As for scraps, an apple split between 3 goats is perfectly fine, I'd say. I actually give more than that. Dont know if I should. Apples, and also stuff like carrots or dark lettuce are good treats. I pick up the unrotten apples and pears off the ground under the trees in the fall and give them to the animals. It makes mowing the lawn easier. Right now I have 3 goats, like you, and last fall they got 1/3 of a bucket of apple/pear every few days to split. (they are small apples.) The sheep got the rest.

Sweet fruits like berries or cantaloupes are pretty sugary, so I dont give them very often. But the goats do love them, though. They get really excited and run all around after they eat these! (Is that good or bad? )

Graham crackers or not-very-sweet cookies (like animal crackers) are a very rare treat, and are saved for after a show or bath or shaving their coats. Grapes make good training treats, because they are small. Green ones I think have less sugar then red or purple, at least, they taste like they do. My goats like them all.

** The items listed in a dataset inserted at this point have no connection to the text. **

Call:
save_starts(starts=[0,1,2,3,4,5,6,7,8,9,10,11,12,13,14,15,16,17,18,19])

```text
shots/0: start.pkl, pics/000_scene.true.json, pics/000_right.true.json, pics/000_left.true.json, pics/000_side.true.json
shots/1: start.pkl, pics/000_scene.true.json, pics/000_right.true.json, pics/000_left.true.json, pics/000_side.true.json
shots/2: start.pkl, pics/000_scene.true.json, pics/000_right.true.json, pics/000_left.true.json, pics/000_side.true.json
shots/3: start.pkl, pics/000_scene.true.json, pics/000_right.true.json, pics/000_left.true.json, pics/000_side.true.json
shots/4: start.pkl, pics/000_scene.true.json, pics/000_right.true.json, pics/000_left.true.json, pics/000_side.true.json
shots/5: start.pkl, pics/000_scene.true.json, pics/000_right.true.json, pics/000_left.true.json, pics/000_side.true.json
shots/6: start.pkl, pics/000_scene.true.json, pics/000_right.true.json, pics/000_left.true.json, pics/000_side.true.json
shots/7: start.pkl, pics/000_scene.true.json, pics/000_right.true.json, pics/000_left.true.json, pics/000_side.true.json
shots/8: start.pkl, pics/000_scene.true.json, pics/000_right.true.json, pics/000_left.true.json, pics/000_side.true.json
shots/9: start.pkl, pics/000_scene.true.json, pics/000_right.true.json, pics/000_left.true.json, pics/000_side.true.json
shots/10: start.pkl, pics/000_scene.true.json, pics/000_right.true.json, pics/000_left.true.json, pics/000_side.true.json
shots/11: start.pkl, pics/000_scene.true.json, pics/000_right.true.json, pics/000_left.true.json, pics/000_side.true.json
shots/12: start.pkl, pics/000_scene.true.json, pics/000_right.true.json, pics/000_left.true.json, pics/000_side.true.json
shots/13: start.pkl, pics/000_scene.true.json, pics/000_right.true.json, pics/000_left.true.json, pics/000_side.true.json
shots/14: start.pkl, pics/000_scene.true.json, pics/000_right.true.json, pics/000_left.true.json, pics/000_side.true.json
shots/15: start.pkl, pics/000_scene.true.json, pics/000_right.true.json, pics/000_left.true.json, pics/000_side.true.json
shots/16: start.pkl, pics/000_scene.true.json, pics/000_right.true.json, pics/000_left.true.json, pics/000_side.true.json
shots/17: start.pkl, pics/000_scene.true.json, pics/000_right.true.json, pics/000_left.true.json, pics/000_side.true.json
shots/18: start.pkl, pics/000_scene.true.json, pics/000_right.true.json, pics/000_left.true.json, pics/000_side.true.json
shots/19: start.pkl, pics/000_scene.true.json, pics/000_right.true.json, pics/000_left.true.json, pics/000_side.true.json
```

My goats get squash pulp and squash 'shells' fairly often. We eat alot of squash, all kinds. The goats love them, and they dont seem to do any harm. The goats also eat the innards of Halloween pumpkins, and the carved pumpkins themselves if they arent moldy. They also like extra sugar beets from the field or ones that fell out of the trucks. We collect those ones from the sides of the road. Mangel beets are especially good for winter. They have alot of energy.

Also, tomatoes that have a few bug holes in them or are too overripe are thrown to the goats or sheep in the summer. never moldy or rotten ones, though.

I think I have said way more than enough. Sorry. As long as you dont give too much and get them used to it slowly, you can give almost any scraps.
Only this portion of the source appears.